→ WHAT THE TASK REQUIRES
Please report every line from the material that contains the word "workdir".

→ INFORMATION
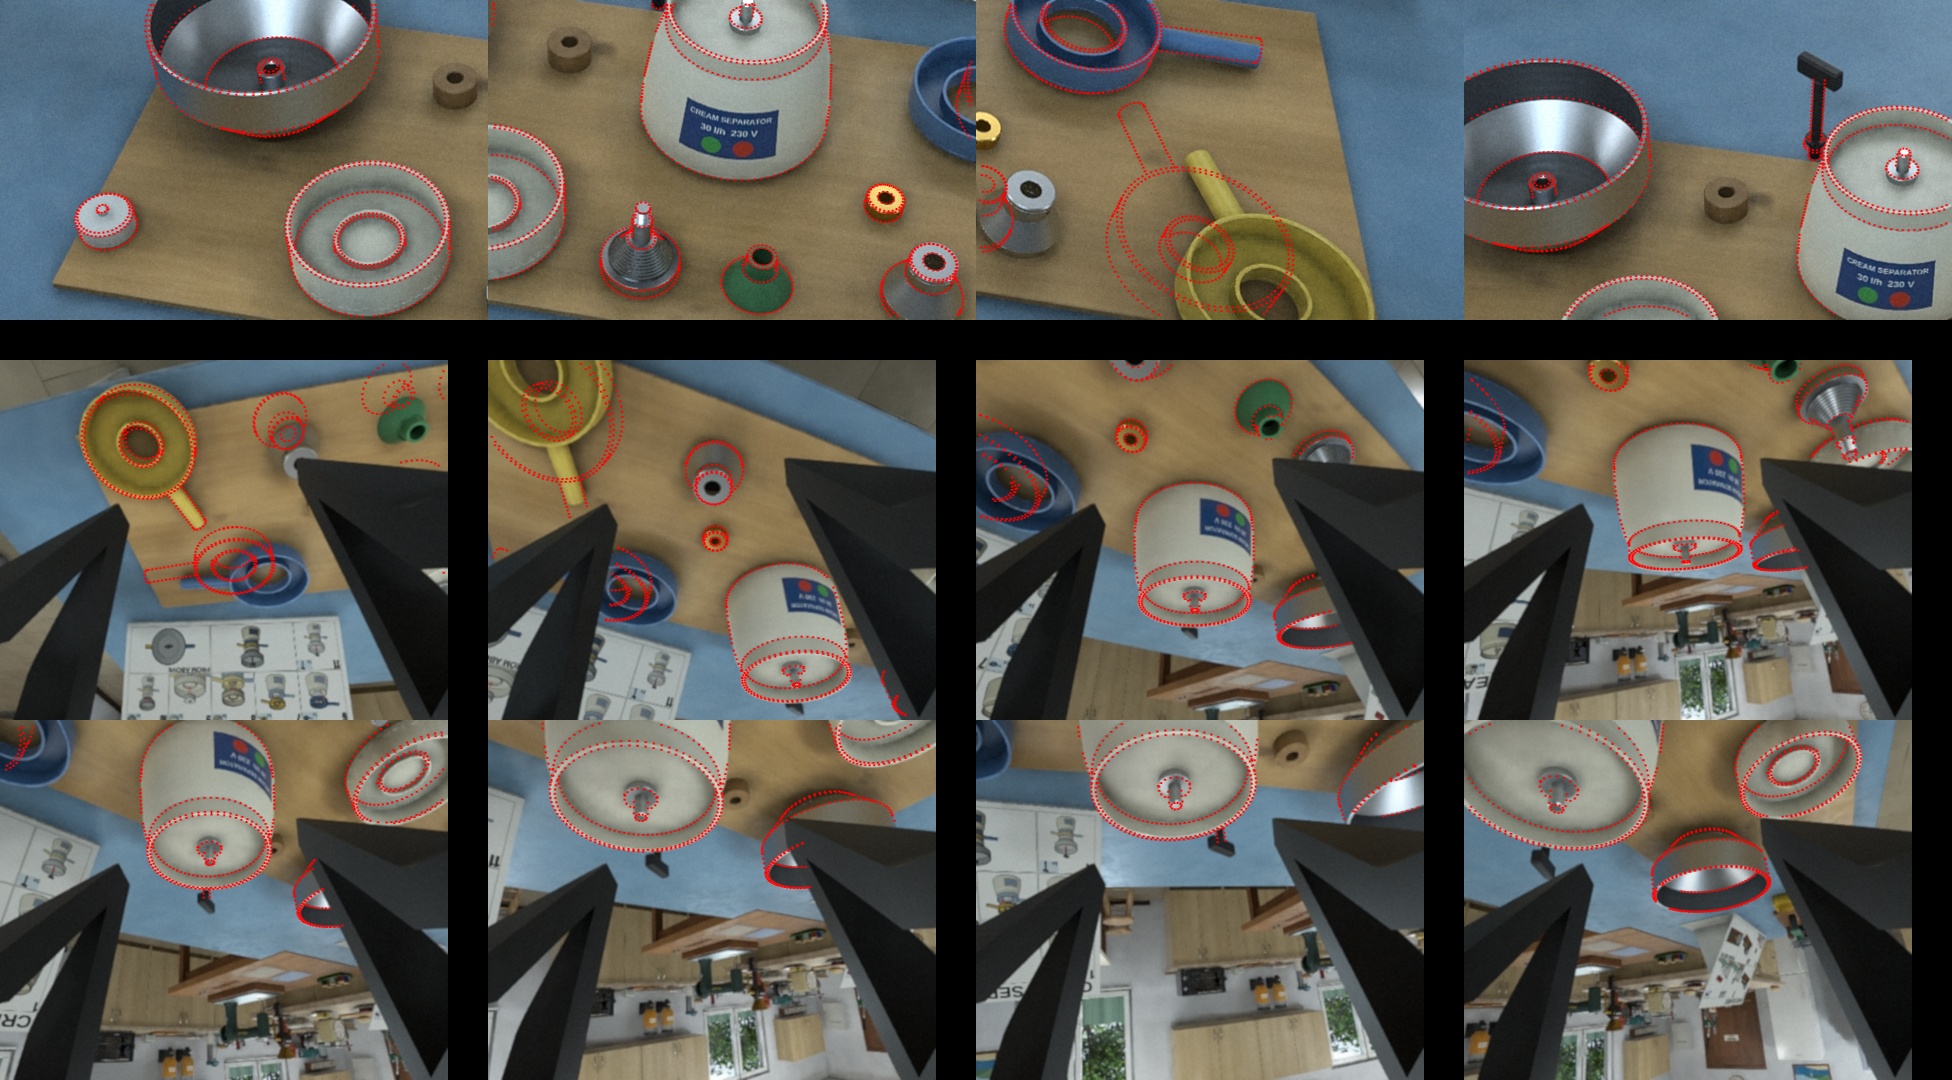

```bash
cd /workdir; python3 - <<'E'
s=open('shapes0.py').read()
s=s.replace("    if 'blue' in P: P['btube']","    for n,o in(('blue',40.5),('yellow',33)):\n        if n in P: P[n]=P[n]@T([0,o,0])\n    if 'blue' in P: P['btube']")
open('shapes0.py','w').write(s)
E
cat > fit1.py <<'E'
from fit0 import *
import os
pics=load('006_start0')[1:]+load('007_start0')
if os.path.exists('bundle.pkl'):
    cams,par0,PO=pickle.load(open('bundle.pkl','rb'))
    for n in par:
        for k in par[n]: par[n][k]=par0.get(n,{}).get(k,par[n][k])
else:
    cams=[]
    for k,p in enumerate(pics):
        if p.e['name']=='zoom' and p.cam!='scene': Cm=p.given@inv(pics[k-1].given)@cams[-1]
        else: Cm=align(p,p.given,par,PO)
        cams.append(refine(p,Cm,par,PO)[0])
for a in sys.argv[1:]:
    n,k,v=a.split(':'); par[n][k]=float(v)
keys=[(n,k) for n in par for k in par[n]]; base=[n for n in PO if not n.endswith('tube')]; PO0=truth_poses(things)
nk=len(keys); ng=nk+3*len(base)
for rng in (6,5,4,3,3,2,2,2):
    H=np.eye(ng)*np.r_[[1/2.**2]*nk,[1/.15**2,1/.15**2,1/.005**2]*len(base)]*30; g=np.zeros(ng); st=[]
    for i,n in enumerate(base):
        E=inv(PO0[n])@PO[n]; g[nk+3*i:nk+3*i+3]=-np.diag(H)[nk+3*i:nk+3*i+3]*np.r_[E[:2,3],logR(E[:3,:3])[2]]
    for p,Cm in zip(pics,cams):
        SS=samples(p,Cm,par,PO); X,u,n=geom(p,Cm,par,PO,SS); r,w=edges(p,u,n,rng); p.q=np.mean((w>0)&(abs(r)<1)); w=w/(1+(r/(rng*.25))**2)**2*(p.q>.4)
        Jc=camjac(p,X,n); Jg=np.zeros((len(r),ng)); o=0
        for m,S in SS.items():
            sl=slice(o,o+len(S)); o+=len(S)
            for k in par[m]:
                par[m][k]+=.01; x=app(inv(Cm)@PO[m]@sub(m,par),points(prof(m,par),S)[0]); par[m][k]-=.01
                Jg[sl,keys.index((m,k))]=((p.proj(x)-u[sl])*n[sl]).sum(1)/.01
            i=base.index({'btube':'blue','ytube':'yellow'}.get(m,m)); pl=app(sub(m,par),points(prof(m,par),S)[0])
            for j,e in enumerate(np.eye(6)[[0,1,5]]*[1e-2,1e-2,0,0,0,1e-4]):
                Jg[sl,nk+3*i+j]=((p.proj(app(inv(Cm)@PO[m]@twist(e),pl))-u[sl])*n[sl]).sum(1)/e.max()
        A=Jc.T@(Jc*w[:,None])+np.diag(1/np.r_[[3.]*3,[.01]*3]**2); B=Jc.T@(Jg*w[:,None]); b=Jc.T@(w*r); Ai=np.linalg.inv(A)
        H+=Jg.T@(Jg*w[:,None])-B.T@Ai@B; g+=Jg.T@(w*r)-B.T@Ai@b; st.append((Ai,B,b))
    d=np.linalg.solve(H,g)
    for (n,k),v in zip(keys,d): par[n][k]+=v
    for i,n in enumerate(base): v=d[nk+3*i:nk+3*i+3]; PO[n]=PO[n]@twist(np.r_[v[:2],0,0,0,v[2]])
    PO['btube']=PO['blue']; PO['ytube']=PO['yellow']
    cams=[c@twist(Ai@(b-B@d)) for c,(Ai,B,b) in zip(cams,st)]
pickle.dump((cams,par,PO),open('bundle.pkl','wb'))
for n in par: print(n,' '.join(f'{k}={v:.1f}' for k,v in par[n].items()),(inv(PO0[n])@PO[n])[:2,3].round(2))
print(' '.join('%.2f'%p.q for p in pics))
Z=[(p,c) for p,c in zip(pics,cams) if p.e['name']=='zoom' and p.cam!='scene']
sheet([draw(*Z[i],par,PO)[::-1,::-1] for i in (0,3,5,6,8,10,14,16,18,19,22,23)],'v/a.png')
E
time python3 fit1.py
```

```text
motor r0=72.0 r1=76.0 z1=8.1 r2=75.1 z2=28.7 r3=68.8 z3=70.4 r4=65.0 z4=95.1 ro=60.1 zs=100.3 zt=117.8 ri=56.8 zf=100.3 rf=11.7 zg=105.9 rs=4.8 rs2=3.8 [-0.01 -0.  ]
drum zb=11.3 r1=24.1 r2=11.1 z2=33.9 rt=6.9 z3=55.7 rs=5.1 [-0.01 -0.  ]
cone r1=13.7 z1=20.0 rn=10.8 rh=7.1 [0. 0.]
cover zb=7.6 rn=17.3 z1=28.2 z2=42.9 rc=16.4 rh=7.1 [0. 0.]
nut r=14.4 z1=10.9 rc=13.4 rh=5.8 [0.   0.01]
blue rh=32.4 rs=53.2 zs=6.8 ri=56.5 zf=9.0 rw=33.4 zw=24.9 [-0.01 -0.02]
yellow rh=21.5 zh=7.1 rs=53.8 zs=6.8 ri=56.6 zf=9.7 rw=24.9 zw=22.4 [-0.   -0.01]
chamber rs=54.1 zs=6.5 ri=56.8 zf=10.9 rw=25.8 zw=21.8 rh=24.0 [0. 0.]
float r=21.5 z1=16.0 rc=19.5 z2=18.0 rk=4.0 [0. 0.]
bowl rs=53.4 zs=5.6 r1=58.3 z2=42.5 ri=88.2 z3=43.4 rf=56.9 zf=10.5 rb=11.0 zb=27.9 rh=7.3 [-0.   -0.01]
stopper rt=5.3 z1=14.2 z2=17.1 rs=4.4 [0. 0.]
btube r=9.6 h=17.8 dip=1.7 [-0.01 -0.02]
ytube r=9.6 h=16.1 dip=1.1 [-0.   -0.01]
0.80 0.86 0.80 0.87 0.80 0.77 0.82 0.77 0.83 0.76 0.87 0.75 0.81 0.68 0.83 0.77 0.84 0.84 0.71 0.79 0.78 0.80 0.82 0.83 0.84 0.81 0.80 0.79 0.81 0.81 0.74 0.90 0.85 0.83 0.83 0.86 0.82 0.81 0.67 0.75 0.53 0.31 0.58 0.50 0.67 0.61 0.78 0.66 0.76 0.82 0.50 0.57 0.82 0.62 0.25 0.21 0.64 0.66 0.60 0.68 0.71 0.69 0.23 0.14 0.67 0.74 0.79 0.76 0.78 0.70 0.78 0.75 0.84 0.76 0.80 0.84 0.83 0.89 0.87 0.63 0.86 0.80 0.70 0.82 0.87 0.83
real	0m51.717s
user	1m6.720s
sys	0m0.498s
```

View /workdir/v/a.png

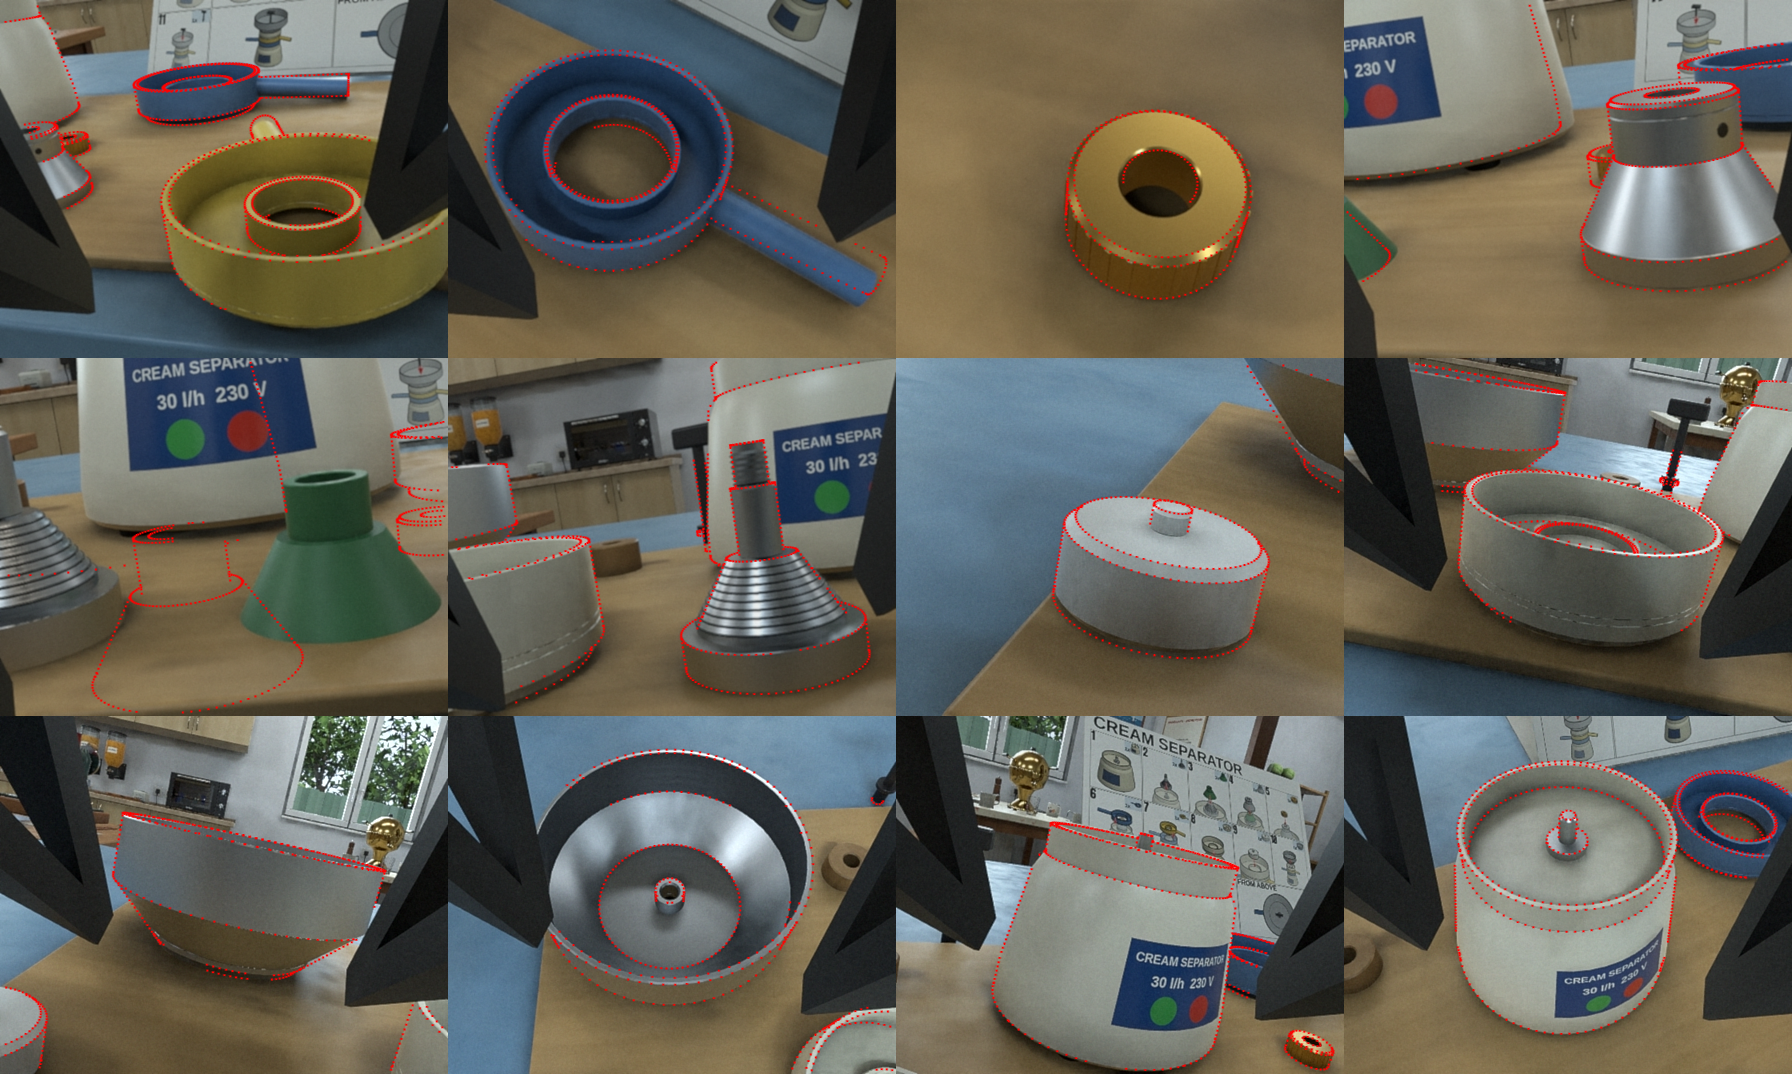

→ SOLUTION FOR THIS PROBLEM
cd /workdir; python3 - <<'E'
View /workdir/v/a.png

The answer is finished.